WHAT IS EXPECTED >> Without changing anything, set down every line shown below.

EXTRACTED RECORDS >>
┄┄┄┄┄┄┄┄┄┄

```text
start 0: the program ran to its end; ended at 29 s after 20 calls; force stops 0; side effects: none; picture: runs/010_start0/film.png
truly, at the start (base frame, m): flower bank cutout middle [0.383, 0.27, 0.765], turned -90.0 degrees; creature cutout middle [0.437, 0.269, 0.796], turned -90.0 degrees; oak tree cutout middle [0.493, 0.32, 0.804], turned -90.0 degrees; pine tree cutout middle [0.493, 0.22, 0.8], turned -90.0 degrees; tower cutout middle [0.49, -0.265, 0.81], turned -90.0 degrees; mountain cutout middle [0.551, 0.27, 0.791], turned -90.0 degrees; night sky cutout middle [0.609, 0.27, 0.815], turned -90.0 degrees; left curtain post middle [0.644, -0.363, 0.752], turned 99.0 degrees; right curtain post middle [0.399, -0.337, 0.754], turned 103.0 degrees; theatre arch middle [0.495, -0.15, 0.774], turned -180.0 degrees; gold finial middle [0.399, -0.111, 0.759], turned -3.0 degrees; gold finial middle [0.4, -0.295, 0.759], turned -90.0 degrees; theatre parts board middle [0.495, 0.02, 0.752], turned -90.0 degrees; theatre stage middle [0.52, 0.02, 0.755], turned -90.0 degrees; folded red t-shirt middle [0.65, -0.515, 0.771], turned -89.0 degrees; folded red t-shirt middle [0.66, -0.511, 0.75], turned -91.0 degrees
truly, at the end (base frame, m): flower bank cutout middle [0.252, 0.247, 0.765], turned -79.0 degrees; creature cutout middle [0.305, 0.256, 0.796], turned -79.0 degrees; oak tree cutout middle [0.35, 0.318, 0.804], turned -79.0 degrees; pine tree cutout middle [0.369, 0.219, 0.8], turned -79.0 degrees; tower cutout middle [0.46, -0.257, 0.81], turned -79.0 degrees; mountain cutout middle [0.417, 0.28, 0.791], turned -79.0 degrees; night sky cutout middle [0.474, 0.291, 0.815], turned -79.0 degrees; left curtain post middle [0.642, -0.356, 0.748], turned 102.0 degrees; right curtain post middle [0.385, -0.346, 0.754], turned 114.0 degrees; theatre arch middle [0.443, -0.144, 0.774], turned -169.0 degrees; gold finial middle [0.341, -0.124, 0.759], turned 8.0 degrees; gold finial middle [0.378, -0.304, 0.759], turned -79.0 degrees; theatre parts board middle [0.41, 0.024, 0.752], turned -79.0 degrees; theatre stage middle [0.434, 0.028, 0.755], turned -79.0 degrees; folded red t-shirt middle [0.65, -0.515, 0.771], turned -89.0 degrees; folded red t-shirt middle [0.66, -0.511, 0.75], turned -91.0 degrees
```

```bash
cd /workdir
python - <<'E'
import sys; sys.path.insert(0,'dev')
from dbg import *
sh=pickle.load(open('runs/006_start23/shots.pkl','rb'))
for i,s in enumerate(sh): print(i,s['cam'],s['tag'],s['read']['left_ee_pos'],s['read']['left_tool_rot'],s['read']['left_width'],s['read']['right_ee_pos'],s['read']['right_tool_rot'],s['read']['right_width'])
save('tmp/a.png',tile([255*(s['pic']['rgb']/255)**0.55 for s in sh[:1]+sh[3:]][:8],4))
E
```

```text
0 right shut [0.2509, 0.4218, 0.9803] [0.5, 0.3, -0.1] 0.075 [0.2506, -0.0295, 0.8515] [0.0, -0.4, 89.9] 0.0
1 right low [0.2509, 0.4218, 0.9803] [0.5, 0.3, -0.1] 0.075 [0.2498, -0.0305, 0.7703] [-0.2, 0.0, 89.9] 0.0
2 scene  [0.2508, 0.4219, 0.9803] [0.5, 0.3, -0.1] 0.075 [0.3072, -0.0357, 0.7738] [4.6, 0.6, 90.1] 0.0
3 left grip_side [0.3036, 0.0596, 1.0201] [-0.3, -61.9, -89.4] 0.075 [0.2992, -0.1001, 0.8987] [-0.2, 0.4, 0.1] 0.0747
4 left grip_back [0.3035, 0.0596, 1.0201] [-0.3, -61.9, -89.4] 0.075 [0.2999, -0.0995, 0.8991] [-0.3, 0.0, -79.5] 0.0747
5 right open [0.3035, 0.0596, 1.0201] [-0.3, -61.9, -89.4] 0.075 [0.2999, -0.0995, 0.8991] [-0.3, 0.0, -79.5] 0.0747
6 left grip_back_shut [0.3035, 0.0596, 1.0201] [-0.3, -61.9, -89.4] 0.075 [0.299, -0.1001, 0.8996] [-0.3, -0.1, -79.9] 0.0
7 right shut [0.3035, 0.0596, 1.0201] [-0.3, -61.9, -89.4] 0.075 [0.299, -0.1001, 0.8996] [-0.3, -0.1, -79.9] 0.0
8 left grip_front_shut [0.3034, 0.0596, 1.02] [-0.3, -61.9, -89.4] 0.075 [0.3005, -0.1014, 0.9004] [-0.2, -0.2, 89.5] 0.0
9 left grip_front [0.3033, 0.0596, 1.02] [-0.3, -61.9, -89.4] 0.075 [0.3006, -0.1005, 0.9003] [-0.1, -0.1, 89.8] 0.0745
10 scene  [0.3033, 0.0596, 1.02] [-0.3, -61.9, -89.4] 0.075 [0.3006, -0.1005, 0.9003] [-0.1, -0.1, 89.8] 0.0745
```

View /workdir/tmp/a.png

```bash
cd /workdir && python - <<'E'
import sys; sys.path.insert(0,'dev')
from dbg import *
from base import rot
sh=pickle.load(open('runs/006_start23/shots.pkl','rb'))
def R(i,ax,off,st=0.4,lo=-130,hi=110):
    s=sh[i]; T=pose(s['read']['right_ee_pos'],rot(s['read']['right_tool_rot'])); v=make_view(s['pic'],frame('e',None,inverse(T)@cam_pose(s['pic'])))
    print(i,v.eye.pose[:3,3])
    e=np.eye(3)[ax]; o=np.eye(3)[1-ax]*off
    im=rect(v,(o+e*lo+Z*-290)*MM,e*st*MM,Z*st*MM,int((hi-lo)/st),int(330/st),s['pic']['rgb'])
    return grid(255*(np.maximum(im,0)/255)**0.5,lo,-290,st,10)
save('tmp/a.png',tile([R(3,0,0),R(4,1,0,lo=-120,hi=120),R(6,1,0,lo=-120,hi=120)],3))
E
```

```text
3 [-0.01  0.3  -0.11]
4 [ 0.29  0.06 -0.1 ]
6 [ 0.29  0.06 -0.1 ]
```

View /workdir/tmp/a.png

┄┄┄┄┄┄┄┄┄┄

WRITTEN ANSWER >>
```text
start 0: the program ran to its end; ended at 29 s after 20 calls; force stops 0; side effects: none; picture: runs/010_start0/film.png
truly, at the start (base frame, m): flower bank cutout middle [0.383, 0.27, 0.765], turned -90.0 degrees; creature cutout middle [0.437, 0.269, 0.796], turned -90.0 degrees; oak tree cutout middle [0.493, 0.32, 0.804], turned -90.0 degrees; pine tree cutout middle [0.493, 0.22, 0.8], turned -90.0 degrees; tower cutout middle [0.49, -0.265, 0.81], turned -90.0 degrees; mountain cutout middle [0.551, 0.27, 0.791], turned -90.0 degrees; night sky cutout middle [0.609, 0.27, 0.815], turned -90.0 degrees; left curtain post middle [0.644, -0.363, 0.752], turned 99.0 degrees; right curtain post middle [0.399, -0.337, 0.754], turned 103.0 degrees; theatre arch middle [0.495, -0.15, 0.774], turned -180.0 degrees; gold finial middle [0.399, -0.111, 0.759], turned -3.0 degrees; gold finial middle [0.4, -0.295, 0.759], turned -90.0 degrees; theatre parts board middle [0.495, 0.02, 0.752], turned -90.0 degrees; theatre stage middle [0.52, 0.02, 0.755], turned -90.0 degrees; folded red t-shirt middle [0.65, -0.515, 0.771], turned -89.0 degrees; folded red t-shirt middle [0.66, -0.511, 0.75], turned -91.0 degrees
truly, at the end (base frame, m): flower bank cutout middle [0.252, 0.247, 0.765], turned -79.0 degrees; creature cutout middle [0.305, 0.256, 0.796], turned -79.0 degrees; oak tree cutout middle [0.35, 0.318, 0.804], turned -79.0 degrees; pine tree cutout middle [0.369, 0.219, 0.8], turned -79.0 degrees; tower cutout middle [0.46, -0.257, 0.81], turned -79.0 degrees; mountain cutout middle [0.417, 0.28, 0.791], turned -79.0 degrees; night sky cutout middle [0.474, 0.291, 0.815], turned -79.0 degrees; left curtain post middle [0.642, -0.356, 0.748], turned 102.0 degrees; right curtain post middle [0.385, -0.346, 0.754], turned 114.0 degrees; theatre arch middle [0.443, -0.144, 0.774], turned -169.0 degrees; gold finial middle [0.341, -0.124, 0.759], turned 8.0 degrees; gold finial middle [0.378, -0.304, 0.759], turned -79.0 degrees; theatre parts board middle [0.41, 0.024, 0.752], turned -79.0 degrees; theatre stage middle [0.434, 0.028, 0.755], turned -79.0 degrees; folded red t-shirt middle [0.65, -0.515, 0.771], turned -89.0 degrees; folded red t-shirt middle [0.66, -0.511, 0.75], turned -91.0 degrees
```

```bash
cd /workdir
python - <<'E'
import sys; sys.path.insert(0,'dev')
from dbg import *
sh=pickle.load(open('runs/006_start23/shots.pkl','rb'))
for i,s in enumerate(sh): print(i,s['cam'],s['tag'],s['read']['left_ee_pos'],s['read']['left_tool_rot'],s['read']['left_width'],s['read']['right_ee_pos'],s['read']['right_tool_rot'],s['read']['right_width'])
save('tmp/a.png',tile([255*(s['pic']['rgb']/255)**0.55 for s in sh[:1]+sh[3:]][:8],4))
E
```

```text
0 right shut [0.2509, 0.4218, 0.9803] [0.5, 0.3, -0.1] 0.075 [0.2506, -0.0295, 0.8515] [0.0, -0.4, 89.9] 0.0
1 right low [0.2509, 0.4218, 0.9803] [0.5, 0.3, -0.1] 0.075 [0.2498, -0.0305, 0.7703] [-0.2, 0.0, 89.9] 0.0
2 scene  [0.2508, 0.4219, 0.9803] [0.5, 0.3, -0.1] 0.075 [0.3072, -0.0357, 0.7738] [4.6, 0.6, 90.1] 0.0
3 left grip_side [0.3036, 0.0596, 1.0201] [-0.3, -61.9, -89.4] 0.075 [0.2992, -0.1001, 0.8987] [-0.2, 0.4, 0.1] 0.0747
4 left grip_back [0.3035, 0.0596, 1.0201] [-0.3, -61.9, -89.4] 0.075 [0.2999, -0.0995, 0.8991] [-0.3, 0.0, -79.5] 0.0747
5 right open [0.3035, 0.0596, 1.0201] [-0.3, -61.9, -89.4] 0.075 [0.2999, -0.0995, 0.8991] [-0.3, 0.0, -79.5] 0.0747
6 left grip_back_shut [0.3035, 0.0596, 1.0201] [-0.3, -61.9, -89.4] 0.075 [0.299, -0.1001, 0.8996] [-0.3, -0.1, -79.9] 0.0
7 right shut [0.3035, 0.0596, 1.0201] [-0.3, -61.9, -89.4] 0.075 [0.299, -0.1001, 0.8996] [-0.3, -0.1, -79.9] 0.0
8 left grip_front_shut [0.3034, 0.0596, 1.02] [-0.3, -61.9, -89.4] 0.075 [0.3005, -0.1014, 0.9004] [-0.2, -0.2, 89.5] 0.0
9 left grip_front [0.3033, 0.0596, 1.02] [-0.3, -61.9, -89.4] 0.075 [0.3006, -0.1005, 0.9003] [-0.1, -0.1, 89.8] 0.0745
10 scene  [0.3033, 0.0596, 1.02] [-0.3, -61.9, -89.4] 0.075 [0.3006, -0.1005, 0.9003] [-0.1, -0.1, 89.8] 0.0745
```

View /workdir/tmp/a.png

```bash
cd /workdir && python - <<'E'
import sys; sys.path.insert(0,'dev')
from dbg import *
from base import rot
sh=pickle.load(open('runs/006_start23/shots.pkl','rb'))
def R(i,ax,off,st=0.4,lo=-130,hi=110):
    s=sh[i]; T=pose(s['read']['right_ee_pos'],rot(s['read']['right_tool_rot'])); v=make_view(s['pic'],frame('e',None,inverse(T)@cam_pose(s['pic'])))
    print(i,v.eye.pose[:3,3])
    e=np.eye(3)[ax]; o=np.eye(3)[1-ax]*off
    im=rect(v,(o+e*lo+Z*-290)*MM,e*st*MM,Z*st*MM,int((hi-lo)/st),int(330/st),s['pic']['rgb'])
    return grid(255*(np.maximum(im,0)/255)**0.5,lo,-290,st,10)
save('tmp/a.png',tile([R(3,0,0),R(4,1,0,lo=-120,hi=120),R(6,1,0,lo=-120,hi=120)],3))
E
```

```text
3 [-0.01  0.3  -0.11]
4 [ 0.29  0.06 -0.1 ]
6 [ 0.29  0.06 -0.1 ]
```

View /workdir/tmp/a.png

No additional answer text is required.